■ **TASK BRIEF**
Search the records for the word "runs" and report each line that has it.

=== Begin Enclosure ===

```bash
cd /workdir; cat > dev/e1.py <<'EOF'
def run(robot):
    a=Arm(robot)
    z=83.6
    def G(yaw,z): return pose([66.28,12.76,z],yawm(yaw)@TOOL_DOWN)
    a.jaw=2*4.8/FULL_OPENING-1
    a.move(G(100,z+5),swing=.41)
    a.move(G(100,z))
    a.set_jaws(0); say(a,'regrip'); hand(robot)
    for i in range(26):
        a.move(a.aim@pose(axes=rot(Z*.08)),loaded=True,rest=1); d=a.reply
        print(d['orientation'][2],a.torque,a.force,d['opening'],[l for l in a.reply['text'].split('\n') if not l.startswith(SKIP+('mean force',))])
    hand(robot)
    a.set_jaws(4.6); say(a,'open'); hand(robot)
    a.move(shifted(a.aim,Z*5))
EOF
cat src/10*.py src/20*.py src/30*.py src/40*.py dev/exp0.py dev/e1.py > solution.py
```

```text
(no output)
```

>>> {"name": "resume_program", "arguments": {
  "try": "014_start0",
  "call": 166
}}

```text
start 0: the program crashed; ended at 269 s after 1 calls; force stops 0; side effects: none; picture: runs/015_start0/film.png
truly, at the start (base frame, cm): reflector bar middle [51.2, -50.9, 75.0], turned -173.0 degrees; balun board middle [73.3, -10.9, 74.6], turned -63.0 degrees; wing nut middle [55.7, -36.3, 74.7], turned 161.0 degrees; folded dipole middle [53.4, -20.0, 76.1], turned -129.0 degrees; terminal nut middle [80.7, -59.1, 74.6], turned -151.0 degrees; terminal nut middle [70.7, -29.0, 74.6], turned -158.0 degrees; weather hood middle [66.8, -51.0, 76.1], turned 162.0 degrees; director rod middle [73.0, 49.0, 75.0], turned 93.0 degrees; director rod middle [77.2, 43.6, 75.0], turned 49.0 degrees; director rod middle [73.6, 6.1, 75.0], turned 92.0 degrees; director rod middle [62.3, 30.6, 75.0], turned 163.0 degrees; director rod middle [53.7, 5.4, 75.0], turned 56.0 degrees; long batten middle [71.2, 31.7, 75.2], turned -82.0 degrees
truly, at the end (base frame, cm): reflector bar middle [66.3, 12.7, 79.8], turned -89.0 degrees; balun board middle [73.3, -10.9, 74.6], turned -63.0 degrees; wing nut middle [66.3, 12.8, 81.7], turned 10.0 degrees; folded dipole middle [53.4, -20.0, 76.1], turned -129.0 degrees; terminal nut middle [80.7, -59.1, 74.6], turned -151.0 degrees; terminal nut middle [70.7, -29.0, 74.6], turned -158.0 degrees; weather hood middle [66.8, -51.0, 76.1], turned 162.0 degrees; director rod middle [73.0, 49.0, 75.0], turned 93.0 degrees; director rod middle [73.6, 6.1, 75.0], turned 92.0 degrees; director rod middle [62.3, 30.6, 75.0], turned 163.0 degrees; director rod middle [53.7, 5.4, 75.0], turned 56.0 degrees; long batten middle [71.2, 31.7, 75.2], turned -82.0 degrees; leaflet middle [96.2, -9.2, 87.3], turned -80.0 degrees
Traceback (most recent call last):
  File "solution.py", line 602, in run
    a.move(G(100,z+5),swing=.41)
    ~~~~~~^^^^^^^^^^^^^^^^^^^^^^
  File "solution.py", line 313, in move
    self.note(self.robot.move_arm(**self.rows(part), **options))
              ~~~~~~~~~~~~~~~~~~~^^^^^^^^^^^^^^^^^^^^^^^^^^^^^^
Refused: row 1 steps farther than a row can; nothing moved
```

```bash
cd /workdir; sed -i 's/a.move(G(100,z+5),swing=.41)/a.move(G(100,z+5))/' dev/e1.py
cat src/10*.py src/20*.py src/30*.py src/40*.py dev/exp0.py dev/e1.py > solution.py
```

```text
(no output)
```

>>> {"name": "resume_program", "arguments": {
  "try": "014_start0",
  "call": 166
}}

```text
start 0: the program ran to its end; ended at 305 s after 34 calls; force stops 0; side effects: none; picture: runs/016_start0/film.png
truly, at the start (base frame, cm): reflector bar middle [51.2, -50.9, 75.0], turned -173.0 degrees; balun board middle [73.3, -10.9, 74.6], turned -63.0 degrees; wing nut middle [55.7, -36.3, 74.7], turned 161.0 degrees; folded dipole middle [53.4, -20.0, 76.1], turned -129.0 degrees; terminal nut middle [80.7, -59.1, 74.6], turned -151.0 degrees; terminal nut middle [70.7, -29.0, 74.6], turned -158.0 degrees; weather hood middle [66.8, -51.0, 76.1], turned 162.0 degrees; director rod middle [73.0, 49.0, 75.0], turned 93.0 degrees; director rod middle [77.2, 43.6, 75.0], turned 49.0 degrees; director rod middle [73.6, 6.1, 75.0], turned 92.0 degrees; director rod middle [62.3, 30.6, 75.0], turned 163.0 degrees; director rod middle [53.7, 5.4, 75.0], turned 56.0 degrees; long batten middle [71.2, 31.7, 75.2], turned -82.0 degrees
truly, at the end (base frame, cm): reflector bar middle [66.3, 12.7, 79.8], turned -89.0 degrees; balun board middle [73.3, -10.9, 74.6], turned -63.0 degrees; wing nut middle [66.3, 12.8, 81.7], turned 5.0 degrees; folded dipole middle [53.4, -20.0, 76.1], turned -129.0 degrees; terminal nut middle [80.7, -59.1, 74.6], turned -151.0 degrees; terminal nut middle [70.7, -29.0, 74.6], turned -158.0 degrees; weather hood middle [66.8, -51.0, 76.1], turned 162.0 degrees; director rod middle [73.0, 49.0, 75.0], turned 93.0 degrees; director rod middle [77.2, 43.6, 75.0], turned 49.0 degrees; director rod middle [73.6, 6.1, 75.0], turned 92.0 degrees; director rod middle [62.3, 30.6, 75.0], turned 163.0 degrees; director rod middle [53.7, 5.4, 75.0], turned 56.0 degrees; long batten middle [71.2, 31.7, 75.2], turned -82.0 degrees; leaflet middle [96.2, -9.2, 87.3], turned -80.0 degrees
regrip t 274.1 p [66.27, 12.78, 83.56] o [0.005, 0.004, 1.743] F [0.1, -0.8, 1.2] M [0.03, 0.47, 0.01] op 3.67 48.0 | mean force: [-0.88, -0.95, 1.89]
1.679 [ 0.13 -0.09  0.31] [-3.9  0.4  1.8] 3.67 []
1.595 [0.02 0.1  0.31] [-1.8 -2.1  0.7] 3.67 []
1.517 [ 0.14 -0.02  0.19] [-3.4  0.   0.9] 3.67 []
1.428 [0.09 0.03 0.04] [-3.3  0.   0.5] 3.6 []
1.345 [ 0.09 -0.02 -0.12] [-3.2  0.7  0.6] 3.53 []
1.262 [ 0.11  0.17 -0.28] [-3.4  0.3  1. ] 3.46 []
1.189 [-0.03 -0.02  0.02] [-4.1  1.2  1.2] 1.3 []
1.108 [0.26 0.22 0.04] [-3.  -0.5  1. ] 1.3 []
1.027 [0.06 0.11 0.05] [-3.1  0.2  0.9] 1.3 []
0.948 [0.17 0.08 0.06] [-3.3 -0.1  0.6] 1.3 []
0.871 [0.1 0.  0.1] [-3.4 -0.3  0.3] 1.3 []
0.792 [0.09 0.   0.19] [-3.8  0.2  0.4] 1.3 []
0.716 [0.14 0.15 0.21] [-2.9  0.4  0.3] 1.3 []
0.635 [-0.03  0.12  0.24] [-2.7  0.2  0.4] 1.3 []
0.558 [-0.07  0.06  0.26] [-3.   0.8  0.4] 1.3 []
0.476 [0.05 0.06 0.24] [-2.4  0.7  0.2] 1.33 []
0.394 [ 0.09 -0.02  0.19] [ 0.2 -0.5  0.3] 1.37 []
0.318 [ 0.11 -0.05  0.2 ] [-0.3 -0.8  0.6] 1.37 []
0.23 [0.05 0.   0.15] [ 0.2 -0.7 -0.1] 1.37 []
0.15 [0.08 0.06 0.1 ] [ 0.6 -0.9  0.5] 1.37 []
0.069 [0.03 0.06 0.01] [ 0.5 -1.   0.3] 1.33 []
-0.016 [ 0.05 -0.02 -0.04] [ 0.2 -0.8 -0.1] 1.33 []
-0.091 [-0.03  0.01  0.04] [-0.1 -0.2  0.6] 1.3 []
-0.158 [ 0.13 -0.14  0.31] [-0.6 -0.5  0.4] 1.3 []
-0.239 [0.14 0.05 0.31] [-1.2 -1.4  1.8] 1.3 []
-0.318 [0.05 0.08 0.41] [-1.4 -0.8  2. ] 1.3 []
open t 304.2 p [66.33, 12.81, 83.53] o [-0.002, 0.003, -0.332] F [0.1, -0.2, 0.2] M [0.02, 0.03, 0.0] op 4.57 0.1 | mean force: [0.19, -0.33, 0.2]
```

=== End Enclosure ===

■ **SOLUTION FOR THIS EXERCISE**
start 0: the program crashed; ended at 269 s after 1 calls; force stops 0; side effects: none; picture: runs/015_start0/film.png
start 0: the program ran to its end; ended at 305 s after 34 calls; force stops 0; side effects: none; picture: runs/016_start0/film.png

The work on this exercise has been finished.